I risultati preliminari dello studio di fase 1 MagnetisMM-1, Elranatamab per via sottocutanea ha mostrato una promettente efficacia e un profilo di sicurezza tollerabile nei pazienti con mieloma multiplo recidivante / refrattario.

Sono state osservate risposte valutate dallo sperimentatore secondo i criteri IMWG ( International Myeloma Working Group ) a partire dalla dose di 215 microg/kg ( n = 20 ).
Con questa dose o con dose superiore, è stata osservata una percentuale di risposta globale ( ORR ) confermata del 70%, tra cui un tasso di risposta completa ( CR ) o di risposta completa stringente ( sCR ) del 30%.
La dose raccomandata di fase 2 di 1000 microg/kg ha prodotto un tasso ORR dell'83.3%, con 1 paziente ( 16.7% ) che ha raggiunto una risposta completa.

Il tempo medio di risposta è stato di 22 giorni ( intervallo 21-50 ). Inoltre, la probabilità che i responder fossero privi di eventi a 6 mesi è stata del 92.3% ( IC 95%, 56.7-98.9% ).

Lo studio di incremento della dose, che mirava a determinare la sicurezza e l'efficacia dell'anticorpo monoclonale bispecifico umanizzato mirato a BCMA ( antigene di maturazione delle cellule B ), ha arruolato pazienti con mieloma multiplo recidivante / refrattario.
I pazienti dovevano aver progredito o essere intolleranti alle terapie consolidate tra cui un farmaco immunomodulatore, un inibitore del proteosoma e un anticorpo monoclonale anti-CD38.
Inoltre, ai pazienti era richiesto di avere una malattia misurabile secondo i criteri IMWG.
Era consentita anche una precedente terapia diretta contro BCMA.

Elranatamab è stato somministrato per via sottocutanea ogni settimana a diversi dosaggi, tra cui 80 ( n = 6 ), 130 ( n = 4 ), 215 ( n = 4 ), 360 ( n = 4 ), 600 ( n = 6 ) e 1000 microg/kg ( n = 6 ).
Al cut-off dei dati dello studio del 4 febbraio 2021, 30 pazienti erano stati sottoposti a trattamento con Elranatamab.

Oltre la metà dei pazienti arruolati nello studio erano donne ( 56.7% ) e l'età media era di 63.0 anni ( intervallo 46-80 ).
In particolare, il 12% dei pazienti aveva 65 anni o più.
La maggior parte dei pazienti presentava una malattia allo stadio II ( 40.0% ), seguita da malattia allo stadio III ( 23.3% ) e allo stadio I ( 20.0% ).

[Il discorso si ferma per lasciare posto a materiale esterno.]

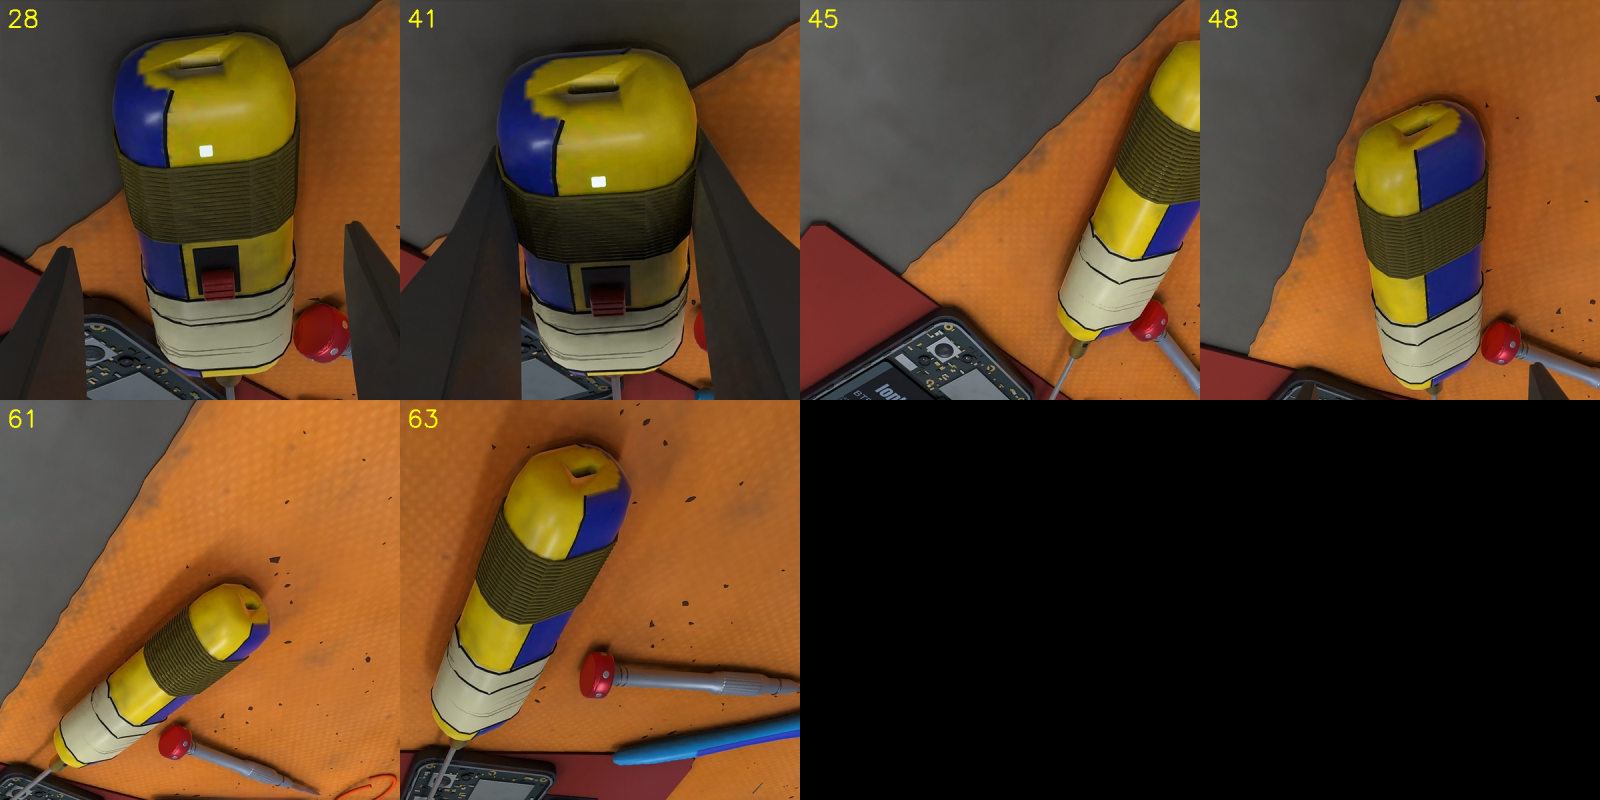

Gli arruolati avevano una mediana di 8.0 ( intervallo, 3-15 ) precedenti terapie anti-mieloma e l'86.7% aveva una malattia tripla refrattaria.
Inoltre, tutti i pazienti arruolati erano stati trattati con un inibitore del proteasoma e un farmaco immunomodulatore e il 96.7% aveva ricevuto una terapia anti-CD38.

In termini di dosi aggiuntive, la dose di 215 microg/kg ha prodotto un tasso ORR del 50.0% con 2 pazienti che hanno manifestato una risposta completa stringente, 360 microg/kg ha prodotto un tasso ORR del 75.0% con 1 risposta completa stringente, e la dose di 600 microg/kg ha prodotto un tasso ORR del 66.7%, con 1 risposta completa.

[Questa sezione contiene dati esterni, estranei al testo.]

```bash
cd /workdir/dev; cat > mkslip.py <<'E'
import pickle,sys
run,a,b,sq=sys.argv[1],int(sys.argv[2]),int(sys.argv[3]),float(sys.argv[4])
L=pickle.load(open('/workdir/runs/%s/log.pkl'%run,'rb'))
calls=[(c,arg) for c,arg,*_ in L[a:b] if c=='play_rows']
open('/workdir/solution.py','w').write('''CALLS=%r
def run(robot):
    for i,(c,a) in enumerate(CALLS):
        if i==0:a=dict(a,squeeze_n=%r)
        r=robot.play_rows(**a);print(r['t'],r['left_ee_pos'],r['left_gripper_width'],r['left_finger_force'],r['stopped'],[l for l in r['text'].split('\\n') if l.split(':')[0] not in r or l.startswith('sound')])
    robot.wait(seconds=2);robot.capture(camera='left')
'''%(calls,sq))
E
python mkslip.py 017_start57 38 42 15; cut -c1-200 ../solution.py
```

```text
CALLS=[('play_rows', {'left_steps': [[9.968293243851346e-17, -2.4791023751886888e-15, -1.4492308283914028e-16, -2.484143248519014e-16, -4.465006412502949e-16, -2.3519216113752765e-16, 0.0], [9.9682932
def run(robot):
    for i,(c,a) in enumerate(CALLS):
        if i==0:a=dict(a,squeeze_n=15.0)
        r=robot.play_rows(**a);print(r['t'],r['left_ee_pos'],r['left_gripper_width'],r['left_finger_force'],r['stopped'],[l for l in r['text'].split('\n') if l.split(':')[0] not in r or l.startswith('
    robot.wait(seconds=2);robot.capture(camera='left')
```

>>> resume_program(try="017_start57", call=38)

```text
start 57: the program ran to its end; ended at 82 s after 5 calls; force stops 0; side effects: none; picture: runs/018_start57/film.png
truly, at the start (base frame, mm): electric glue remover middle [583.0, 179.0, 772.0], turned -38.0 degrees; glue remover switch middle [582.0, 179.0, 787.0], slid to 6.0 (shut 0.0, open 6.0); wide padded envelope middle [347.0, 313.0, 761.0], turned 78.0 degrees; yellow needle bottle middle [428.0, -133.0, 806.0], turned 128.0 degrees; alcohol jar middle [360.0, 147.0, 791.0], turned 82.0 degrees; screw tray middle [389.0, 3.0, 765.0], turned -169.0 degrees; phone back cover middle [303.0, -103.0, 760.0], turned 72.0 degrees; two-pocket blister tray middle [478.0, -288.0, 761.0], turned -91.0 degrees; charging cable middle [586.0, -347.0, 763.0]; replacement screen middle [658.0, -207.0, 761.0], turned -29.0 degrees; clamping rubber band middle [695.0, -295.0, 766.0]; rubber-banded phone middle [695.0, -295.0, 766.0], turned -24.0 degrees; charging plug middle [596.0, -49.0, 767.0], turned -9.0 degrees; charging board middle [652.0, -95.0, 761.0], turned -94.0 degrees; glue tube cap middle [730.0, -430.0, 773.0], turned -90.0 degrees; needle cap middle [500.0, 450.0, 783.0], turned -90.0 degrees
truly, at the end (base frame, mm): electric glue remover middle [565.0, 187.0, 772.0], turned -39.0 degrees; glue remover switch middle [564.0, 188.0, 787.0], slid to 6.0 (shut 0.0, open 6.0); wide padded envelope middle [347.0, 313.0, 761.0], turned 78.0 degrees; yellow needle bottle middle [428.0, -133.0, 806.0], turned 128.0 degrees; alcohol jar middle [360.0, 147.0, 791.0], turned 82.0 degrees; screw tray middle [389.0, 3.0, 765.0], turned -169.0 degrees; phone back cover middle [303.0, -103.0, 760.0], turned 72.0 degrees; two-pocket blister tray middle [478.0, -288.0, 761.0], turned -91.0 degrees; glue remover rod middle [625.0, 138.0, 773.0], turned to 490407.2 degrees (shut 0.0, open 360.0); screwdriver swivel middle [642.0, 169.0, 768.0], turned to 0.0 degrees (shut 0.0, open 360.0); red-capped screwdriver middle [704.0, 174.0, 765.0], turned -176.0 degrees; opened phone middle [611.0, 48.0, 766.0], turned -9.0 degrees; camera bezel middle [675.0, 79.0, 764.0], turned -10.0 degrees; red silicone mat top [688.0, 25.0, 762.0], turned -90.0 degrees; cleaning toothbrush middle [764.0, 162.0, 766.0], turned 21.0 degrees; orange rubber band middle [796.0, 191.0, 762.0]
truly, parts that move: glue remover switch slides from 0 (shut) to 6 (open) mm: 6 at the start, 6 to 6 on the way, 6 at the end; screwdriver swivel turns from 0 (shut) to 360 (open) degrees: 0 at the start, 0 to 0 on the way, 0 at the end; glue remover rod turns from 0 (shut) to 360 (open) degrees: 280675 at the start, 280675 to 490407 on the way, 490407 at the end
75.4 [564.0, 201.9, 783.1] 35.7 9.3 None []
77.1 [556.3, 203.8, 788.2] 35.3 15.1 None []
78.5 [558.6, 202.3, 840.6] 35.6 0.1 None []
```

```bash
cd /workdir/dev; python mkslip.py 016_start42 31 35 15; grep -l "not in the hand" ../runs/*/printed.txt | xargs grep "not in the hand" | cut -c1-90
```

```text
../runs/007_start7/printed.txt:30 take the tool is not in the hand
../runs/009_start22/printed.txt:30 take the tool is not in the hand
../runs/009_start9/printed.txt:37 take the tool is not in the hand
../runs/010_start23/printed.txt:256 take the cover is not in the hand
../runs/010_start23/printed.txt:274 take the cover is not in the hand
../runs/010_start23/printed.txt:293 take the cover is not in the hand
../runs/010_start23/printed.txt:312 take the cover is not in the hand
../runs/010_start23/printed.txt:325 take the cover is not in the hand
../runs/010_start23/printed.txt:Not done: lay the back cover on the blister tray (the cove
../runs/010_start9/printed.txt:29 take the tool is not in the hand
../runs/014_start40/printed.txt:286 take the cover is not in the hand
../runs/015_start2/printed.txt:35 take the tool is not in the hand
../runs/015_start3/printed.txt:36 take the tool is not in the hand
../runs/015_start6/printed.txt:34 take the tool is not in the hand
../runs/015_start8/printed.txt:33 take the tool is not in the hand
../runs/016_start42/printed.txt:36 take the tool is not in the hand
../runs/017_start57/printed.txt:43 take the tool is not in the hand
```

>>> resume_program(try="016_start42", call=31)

Tra i 4 pazienti che hanno ricevuto una precedente terapia diretta a BCMA, 3 hanno ottenuto una risposta, tra cui 1 risposta completa stringente e 2 risposte parziali molto buone.
Tre pazienti sono risultati negativi per malattia minima residua.
Inoltre, tra i 14 pazienti che hanno ottenuto una risposta confermata dai criteri IMWG, la durata mediana della risposta non è stata raggiunta.

In termini di sicurezza, gli effetti avversi ematologici di qualsiasi grado più comuni hanno incluso: linfopenia ( 83.3% ) e anemia ( 60.0% ); tra gli eventi avversi non-ematologici: la sindrome da rilascio di citochine ( CRS; 73.3% ), la reazione al sito di iniezione ( 50.0% ) e la nausea ( 36.7% ). Gli eventi avversi di grado 4 includevano linfopenia ( 63.3% ), neutropenia ( 30.0% ), trombocitopenia ( 20.0% ) e leucopenia ( 3.3% ).
Inoltre, gli eventi avversi ematologici di grado 3 più comuni sono stati: anemia ( 50% ) e leucopenia ( 23.3% ) e gli eventi avversi non-ematologici hanno incluso: aumento dell'aspartato aminotransferasi ( 10.0% ) e aumento dell'alanina aminotransferasi ( 10.0% ).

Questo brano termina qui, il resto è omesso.